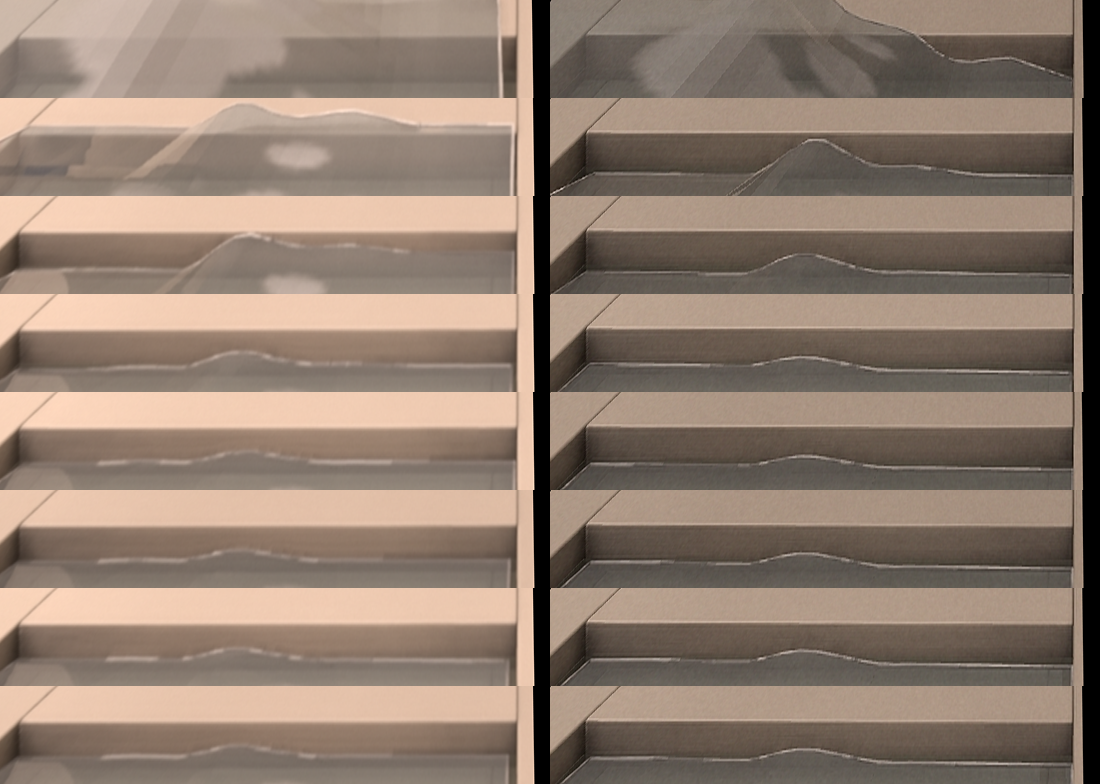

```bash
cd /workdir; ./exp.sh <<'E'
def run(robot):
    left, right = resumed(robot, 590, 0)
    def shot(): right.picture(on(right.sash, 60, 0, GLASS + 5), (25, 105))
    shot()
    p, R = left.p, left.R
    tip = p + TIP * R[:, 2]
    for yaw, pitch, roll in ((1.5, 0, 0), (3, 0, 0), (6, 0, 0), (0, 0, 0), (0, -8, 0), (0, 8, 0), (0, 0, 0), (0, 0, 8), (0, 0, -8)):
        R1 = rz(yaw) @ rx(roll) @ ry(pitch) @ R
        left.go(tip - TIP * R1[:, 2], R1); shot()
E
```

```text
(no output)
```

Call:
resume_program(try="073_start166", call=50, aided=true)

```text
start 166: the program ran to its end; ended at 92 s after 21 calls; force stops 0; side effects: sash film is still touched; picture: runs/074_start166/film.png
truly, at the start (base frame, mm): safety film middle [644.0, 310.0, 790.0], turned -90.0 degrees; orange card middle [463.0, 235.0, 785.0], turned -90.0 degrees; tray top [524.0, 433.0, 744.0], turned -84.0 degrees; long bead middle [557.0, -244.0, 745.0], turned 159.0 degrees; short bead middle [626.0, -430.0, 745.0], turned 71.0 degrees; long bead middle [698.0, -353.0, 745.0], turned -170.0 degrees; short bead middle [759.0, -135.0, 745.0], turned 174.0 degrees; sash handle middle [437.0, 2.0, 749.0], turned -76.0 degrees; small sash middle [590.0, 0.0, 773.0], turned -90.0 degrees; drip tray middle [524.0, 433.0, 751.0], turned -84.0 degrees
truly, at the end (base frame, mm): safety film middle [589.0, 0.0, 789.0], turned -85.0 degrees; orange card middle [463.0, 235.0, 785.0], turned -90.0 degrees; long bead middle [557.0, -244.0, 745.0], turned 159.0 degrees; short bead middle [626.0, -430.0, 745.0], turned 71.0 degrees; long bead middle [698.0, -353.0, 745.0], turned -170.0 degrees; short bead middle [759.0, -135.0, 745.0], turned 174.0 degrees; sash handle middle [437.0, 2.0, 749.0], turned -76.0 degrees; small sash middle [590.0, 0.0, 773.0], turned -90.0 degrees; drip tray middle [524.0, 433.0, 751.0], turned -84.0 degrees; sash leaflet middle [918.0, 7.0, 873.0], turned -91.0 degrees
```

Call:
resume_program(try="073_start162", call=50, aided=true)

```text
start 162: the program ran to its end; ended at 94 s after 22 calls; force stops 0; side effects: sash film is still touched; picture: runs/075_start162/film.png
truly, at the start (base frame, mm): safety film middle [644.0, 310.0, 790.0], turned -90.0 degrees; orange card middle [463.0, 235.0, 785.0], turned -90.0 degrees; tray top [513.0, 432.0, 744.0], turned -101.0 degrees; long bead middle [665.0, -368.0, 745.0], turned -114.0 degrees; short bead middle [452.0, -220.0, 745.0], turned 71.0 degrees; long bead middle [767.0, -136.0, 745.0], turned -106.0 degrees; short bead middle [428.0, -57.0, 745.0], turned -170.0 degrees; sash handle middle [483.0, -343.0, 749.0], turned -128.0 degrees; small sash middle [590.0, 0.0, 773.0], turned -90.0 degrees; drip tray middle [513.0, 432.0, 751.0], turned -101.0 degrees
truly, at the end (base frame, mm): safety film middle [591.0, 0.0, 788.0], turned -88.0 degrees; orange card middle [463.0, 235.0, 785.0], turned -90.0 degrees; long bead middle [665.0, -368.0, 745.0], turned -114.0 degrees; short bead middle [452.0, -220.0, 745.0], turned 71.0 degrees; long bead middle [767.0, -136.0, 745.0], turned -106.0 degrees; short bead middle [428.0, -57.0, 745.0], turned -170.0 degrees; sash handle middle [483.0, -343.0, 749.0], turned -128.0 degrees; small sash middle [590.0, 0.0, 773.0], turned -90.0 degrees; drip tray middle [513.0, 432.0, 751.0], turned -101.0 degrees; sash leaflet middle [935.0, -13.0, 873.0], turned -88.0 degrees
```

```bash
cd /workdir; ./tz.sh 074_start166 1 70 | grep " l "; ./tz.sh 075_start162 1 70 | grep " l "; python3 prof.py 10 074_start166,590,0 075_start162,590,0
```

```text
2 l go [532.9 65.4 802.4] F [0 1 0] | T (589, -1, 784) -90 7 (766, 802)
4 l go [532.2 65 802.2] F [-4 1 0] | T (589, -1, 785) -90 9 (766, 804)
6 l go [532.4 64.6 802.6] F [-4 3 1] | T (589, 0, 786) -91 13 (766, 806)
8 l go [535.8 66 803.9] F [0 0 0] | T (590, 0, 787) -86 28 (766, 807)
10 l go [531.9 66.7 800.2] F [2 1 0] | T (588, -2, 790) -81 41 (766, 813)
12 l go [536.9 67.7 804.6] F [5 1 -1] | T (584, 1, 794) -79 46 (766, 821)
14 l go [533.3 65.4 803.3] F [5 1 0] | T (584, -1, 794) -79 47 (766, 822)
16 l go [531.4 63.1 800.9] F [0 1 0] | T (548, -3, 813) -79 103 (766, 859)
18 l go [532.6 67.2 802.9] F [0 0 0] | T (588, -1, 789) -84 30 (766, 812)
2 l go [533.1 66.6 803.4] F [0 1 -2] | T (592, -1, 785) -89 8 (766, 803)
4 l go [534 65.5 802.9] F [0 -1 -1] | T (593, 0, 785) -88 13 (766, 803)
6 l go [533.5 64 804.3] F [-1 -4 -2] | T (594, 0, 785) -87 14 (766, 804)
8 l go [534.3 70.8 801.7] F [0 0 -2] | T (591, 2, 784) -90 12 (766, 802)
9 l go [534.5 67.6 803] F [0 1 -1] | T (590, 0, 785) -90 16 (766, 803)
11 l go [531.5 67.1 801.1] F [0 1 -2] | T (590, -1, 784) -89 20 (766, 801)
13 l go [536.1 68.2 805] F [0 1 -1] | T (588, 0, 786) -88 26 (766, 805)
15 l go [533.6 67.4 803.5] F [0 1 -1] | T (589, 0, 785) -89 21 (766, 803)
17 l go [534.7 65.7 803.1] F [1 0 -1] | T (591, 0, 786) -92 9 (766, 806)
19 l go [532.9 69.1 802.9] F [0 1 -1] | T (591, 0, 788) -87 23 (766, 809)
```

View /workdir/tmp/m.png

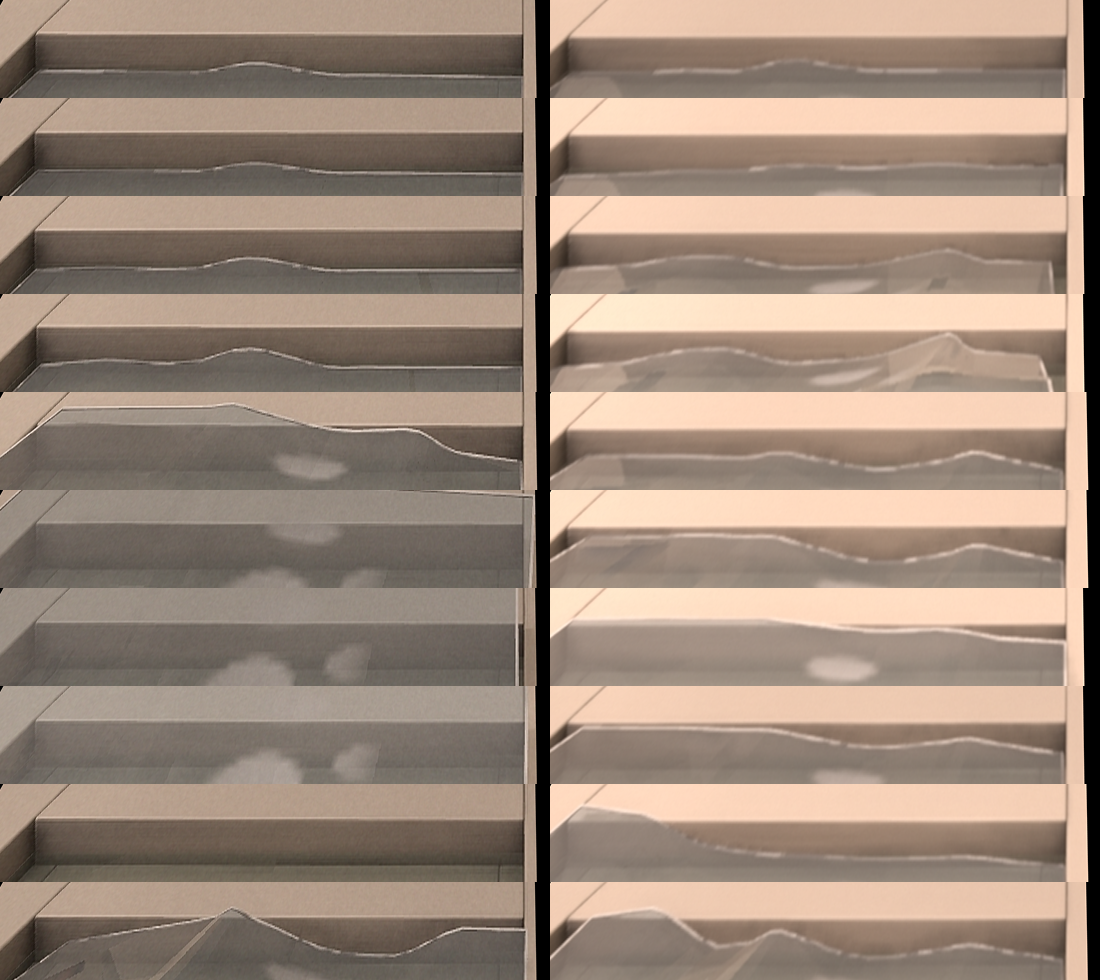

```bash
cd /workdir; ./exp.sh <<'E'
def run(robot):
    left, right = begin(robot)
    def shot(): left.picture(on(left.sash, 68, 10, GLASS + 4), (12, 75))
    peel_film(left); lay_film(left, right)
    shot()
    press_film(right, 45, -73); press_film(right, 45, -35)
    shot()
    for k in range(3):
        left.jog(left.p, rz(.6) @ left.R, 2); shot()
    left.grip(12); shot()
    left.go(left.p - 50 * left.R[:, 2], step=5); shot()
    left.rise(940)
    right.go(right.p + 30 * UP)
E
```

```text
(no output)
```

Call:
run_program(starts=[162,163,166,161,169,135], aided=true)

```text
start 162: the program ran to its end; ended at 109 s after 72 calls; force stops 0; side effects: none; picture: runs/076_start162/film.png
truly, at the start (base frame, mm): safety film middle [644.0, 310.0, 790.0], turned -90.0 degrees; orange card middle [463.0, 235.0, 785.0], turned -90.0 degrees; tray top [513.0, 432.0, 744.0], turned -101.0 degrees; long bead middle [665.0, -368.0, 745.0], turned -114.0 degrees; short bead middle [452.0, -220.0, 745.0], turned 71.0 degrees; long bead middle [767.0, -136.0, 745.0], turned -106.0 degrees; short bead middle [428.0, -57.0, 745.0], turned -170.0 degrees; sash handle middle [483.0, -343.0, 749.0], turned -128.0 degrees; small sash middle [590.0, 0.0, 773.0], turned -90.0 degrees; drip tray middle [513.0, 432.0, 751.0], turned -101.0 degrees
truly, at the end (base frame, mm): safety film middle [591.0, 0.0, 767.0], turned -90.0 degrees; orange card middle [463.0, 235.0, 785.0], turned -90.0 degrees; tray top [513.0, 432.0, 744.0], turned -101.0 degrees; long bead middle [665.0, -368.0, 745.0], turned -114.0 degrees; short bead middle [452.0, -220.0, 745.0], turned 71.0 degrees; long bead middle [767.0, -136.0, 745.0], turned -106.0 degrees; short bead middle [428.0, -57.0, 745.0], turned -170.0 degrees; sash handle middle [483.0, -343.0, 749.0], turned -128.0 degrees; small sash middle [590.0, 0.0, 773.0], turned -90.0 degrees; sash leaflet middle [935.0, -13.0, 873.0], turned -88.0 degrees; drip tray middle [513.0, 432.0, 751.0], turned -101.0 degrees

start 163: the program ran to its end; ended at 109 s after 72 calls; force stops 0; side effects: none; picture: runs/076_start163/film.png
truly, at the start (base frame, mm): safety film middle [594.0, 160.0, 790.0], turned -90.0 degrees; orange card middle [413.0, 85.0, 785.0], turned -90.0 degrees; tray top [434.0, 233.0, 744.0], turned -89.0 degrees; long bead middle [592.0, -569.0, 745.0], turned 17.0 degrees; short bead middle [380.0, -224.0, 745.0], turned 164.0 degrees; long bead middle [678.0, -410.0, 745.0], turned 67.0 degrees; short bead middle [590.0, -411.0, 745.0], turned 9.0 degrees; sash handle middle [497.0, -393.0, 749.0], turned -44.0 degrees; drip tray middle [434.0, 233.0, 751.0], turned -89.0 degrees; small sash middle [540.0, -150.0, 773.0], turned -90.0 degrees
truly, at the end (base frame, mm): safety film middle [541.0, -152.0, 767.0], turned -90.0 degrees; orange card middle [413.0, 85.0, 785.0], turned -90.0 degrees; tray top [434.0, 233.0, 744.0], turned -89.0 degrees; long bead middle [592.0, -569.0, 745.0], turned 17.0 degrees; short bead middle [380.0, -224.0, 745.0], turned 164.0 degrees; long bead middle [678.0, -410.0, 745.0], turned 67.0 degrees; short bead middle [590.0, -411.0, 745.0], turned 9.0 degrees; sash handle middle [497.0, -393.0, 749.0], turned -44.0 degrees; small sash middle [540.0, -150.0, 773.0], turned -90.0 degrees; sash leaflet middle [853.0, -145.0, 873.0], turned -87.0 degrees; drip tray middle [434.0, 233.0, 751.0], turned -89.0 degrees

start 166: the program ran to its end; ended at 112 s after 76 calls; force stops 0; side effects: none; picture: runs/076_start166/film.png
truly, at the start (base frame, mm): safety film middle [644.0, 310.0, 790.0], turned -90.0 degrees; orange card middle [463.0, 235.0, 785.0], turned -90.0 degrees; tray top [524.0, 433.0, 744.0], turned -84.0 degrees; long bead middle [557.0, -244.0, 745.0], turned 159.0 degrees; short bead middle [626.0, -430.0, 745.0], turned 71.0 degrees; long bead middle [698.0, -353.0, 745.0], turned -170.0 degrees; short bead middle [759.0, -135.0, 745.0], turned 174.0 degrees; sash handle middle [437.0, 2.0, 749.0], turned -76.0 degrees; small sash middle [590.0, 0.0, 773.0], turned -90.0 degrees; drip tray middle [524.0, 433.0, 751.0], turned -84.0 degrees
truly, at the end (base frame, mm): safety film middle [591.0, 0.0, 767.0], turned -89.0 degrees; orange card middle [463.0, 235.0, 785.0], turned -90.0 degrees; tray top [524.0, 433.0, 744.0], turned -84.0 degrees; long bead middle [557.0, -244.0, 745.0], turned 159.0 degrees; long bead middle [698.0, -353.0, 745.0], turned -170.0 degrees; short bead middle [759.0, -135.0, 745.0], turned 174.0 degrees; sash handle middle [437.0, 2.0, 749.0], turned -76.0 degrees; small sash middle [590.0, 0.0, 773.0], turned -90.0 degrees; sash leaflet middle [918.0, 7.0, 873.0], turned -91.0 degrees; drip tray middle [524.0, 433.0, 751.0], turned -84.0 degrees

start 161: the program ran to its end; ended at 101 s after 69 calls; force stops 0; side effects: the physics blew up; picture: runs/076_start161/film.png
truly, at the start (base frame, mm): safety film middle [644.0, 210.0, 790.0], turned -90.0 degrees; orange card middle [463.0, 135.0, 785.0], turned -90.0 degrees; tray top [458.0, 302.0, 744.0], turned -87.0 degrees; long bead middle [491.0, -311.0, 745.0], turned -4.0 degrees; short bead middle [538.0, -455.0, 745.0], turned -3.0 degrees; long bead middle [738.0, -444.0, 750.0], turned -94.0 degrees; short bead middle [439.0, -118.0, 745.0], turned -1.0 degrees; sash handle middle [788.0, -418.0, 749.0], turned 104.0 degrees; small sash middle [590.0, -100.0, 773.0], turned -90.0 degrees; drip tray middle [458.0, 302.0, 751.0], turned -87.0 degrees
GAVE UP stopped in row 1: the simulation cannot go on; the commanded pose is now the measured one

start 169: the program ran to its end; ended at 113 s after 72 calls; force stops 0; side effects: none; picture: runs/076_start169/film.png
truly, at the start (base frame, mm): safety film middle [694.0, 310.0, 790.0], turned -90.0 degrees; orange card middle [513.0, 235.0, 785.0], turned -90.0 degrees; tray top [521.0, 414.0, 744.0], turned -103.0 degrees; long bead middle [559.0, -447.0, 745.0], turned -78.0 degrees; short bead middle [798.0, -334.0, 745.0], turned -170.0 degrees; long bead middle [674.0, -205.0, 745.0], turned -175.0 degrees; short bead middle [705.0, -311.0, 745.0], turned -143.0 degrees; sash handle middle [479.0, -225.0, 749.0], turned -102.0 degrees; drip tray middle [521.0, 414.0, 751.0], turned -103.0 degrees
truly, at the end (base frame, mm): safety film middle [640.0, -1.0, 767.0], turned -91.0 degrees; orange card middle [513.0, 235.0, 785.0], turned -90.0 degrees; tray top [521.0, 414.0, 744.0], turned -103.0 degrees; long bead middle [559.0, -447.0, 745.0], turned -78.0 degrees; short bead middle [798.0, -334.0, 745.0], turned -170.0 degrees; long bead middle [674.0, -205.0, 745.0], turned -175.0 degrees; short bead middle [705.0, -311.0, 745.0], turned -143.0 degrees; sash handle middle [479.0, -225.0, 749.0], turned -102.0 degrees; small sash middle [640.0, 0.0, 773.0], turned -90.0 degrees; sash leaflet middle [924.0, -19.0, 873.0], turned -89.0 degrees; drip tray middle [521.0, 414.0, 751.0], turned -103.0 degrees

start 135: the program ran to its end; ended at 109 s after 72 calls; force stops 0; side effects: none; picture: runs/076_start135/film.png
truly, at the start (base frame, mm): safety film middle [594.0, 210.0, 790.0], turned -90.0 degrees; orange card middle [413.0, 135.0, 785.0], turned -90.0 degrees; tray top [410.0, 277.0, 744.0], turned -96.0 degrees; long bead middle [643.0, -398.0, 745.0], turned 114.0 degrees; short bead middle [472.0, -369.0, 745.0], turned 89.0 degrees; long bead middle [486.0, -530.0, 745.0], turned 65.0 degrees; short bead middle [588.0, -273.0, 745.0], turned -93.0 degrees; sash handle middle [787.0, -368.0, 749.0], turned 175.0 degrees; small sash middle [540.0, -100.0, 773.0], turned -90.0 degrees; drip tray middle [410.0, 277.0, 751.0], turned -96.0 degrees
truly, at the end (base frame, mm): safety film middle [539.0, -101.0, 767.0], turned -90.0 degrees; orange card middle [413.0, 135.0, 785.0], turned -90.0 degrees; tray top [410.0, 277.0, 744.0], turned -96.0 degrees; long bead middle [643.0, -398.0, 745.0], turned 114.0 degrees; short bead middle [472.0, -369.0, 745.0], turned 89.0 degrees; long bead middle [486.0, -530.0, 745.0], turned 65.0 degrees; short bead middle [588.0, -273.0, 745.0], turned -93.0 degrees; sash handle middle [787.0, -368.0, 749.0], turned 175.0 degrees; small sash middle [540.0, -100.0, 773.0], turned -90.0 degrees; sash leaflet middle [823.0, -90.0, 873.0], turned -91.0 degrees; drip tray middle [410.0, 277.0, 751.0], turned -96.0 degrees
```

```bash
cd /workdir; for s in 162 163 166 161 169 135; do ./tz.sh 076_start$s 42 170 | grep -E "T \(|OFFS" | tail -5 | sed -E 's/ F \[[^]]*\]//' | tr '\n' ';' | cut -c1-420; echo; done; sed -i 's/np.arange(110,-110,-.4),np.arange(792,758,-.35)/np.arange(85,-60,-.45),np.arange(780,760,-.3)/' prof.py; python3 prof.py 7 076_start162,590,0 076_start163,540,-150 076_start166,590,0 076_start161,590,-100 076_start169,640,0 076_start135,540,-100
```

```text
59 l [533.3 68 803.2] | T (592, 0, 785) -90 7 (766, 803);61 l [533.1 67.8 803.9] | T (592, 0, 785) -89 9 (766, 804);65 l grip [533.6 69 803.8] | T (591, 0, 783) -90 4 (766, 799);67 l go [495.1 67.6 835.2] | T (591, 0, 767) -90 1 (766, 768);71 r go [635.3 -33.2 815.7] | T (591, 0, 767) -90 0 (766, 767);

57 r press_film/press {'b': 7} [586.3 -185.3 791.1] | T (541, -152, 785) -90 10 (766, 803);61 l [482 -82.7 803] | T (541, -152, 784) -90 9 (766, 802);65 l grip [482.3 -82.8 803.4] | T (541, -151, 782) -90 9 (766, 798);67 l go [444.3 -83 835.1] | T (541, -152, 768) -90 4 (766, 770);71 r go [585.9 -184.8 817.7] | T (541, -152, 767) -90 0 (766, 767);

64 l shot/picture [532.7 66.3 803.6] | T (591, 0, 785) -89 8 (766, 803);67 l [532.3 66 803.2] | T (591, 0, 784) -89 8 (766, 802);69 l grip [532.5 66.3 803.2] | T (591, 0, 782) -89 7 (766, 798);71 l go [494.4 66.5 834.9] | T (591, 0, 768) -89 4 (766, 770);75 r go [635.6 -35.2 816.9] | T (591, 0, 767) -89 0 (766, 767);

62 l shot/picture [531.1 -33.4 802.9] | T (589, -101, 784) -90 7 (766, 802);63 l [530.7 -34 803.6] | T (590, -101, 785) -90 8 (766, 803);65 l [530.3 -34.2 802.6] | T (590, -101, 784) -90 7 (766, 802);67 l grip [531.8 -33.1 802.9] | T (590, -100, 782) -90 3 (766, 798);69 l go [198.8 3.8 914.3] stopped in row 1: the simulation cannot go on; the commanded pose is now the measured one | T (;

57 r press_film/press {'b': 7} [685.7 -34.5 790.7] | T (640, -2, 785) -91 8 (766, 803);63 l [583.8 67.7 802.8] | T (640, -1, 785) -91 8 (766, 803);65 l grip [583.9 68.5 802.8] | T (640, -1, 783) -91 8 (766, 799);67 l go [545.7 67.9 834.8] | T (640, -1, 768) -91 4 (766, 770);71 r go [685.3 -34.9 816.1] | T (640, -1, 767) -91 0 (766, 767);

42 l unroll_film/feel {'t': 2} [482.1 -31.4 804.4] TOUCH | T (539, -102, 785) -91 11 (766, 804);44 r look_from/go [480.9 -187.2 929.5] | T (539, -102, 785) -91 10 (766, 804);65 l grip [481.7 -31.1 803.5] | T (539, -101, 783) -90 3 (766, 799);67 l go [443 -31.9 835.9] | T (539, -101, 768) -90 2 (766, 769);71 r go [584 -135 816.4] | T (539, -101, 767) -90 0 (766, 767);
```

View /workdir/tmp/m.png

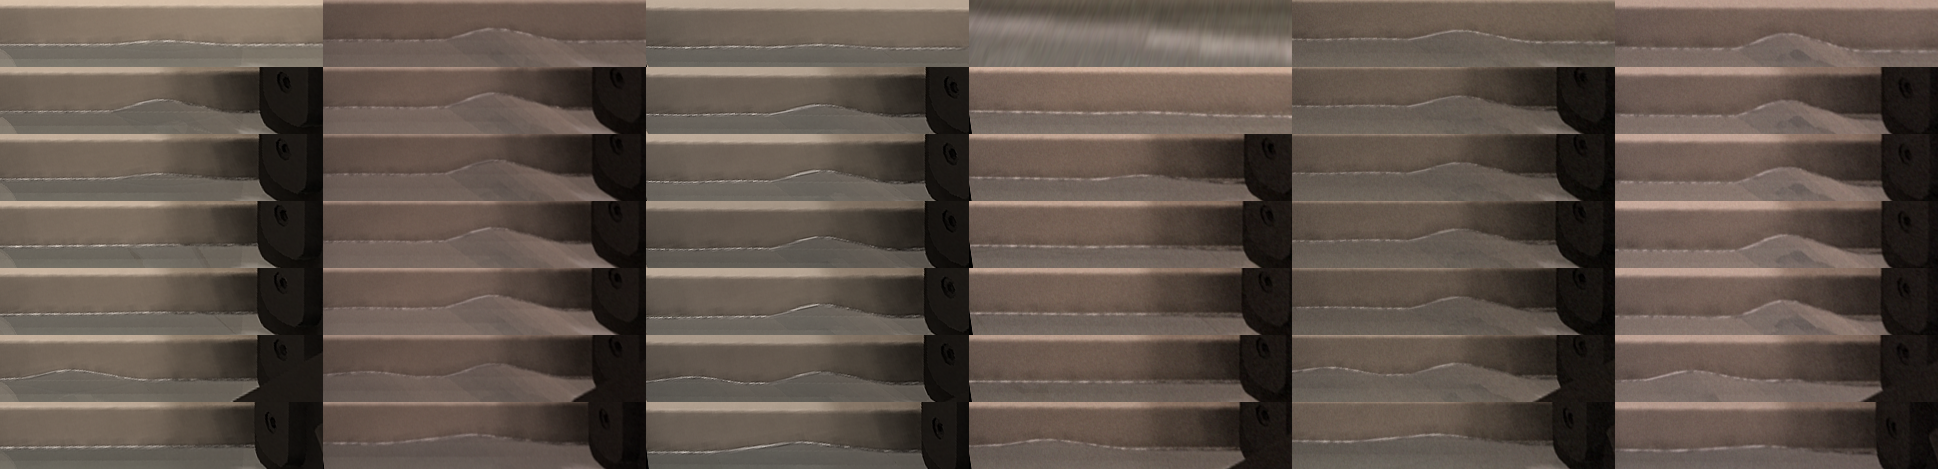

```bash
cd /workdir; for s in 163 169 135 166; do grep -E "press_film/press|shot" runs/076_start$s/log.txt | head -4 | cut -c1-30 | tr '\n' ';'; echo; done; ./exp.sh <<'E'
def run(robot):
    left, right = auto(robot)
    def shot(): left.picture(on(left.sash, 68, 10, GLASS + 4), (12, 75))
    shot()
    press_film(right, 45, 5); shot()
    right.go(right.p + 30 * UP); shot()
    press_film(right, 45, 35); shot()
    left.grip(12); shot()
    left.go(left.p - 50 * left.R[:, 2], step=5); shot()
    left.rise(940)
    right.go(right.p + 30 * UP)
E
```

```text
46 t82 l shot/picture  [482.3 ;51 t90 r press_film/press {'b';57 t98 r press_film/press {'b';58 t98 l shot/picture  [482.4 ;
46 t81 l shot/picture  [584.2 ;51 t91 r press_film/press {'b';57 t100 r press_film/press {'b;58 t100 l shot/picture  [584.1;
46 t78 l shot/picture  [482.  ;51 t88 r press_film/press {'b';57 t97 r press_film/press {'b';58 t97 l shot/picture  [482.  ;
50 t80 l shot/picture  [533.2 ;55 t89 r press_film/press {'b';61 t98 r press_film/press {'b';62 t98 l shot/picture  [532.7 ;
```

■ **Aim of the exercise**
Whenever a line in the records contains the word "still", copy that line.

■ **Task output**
start 166: the program ran to its end; ended at 92 s after 21 calls; force stops 0; side effects: sash film is still touched; picture: runs/074_start166/film.png
start 162: the program ran to its end; ended at 94 s after 22 calls; force stops 0; side effects: sash film is still touched; picture: runs/075_start162/film.png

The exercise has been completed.